When I joined Westminster, it definitely felt like a boys’ club and I was an outsider. It reminded me of how it felt when I first went to Cambridge because I hadn’t come from a private school.
There are male networks – but it’s also true that there are many more female politicians than when I started. We have female networks, a women’s lobby group and women-in-Westminster drinks – the great thing is when Laura Kuenssberg, Pippa Crerar and other senior female journalists turn up to those things.
Having been part of the story yourself — after attending Kay Burley’s party while there were lockdown restrictions — has that changed the way you approach interviews?
Beth Rigby Interviews… is a longform interview – the idea isn’t to try to pull out a clip to put on social media which goes viral and gets six million hits. The point is to have a wider conversation. Sometimes it happens – not from you – but a section gets picked up by someone else and it gets cascaded in a way that the interviewee doesn’t want. Of course, I feel bad about that.
In terms of being part of the story, it did give me a perspective about what it’s like to be in the eye of a storm and how that might feel. I think it probably made me a better interviewer when I got back to work.
Have any recent conversations left a mark on you?

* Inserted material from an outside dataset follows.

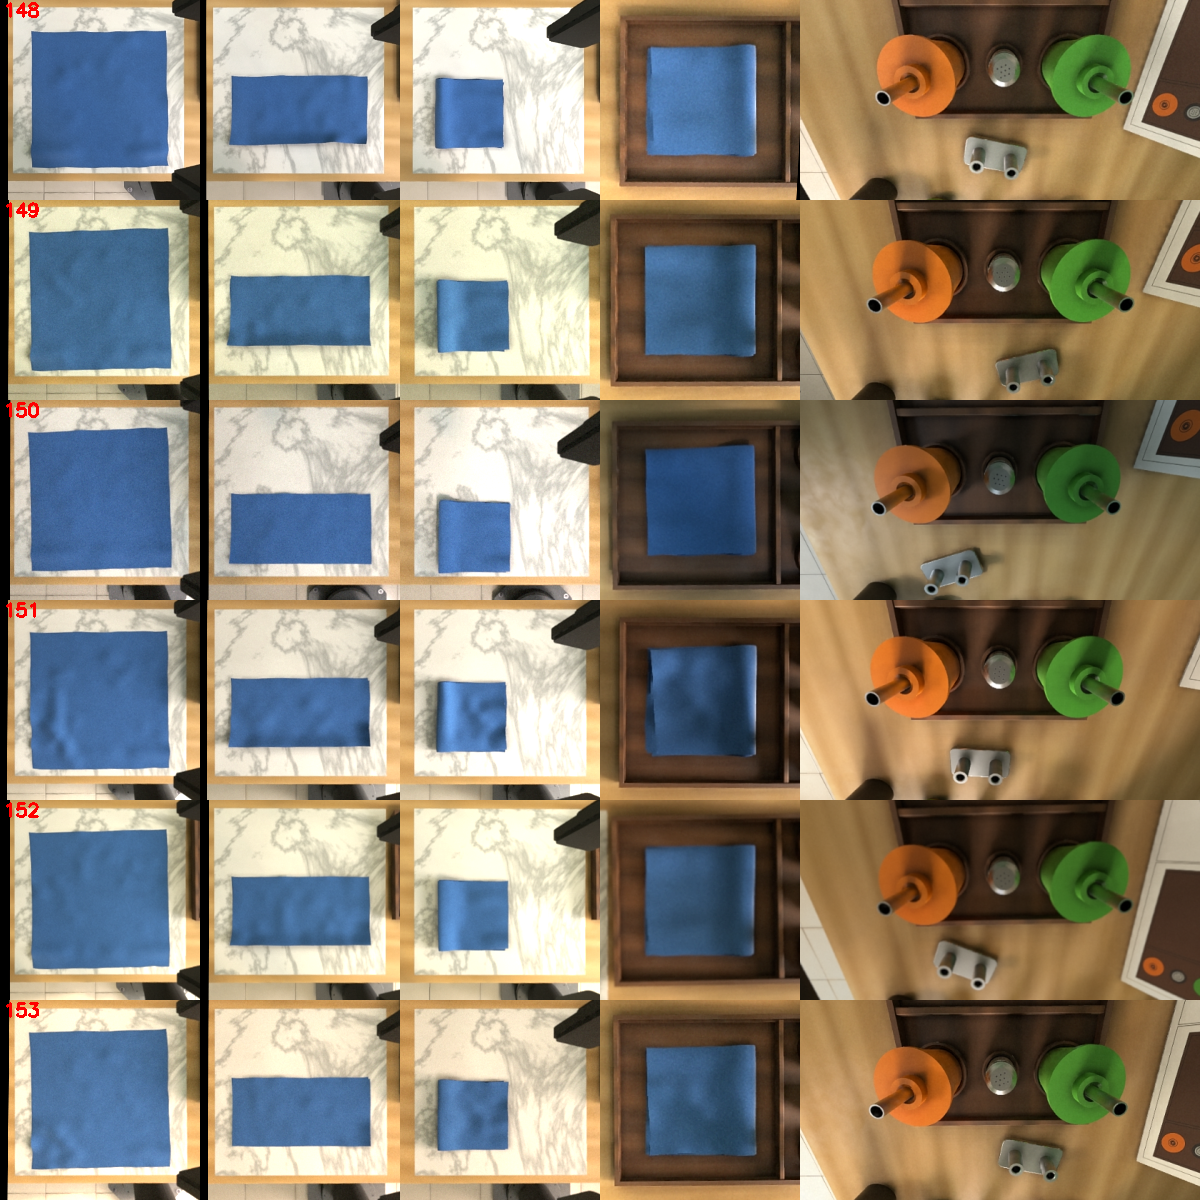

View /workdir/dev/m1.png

In the age of 24/7 news and social media, no one can sit and watch anything for more than 30 seconds. The art of conversation has been truncated. There is space for longform interviews on television.
I interviewed the former British soldier Shaun Pinner who joined the Ukrainian armed forces – he was a prisoner of war, taken by the Russians. He talked about the siege of Mariupol, how he was trying to escape, how he was captured, tortured and then released. The story was incredible – I am so privileged to be the person who gets to hear that.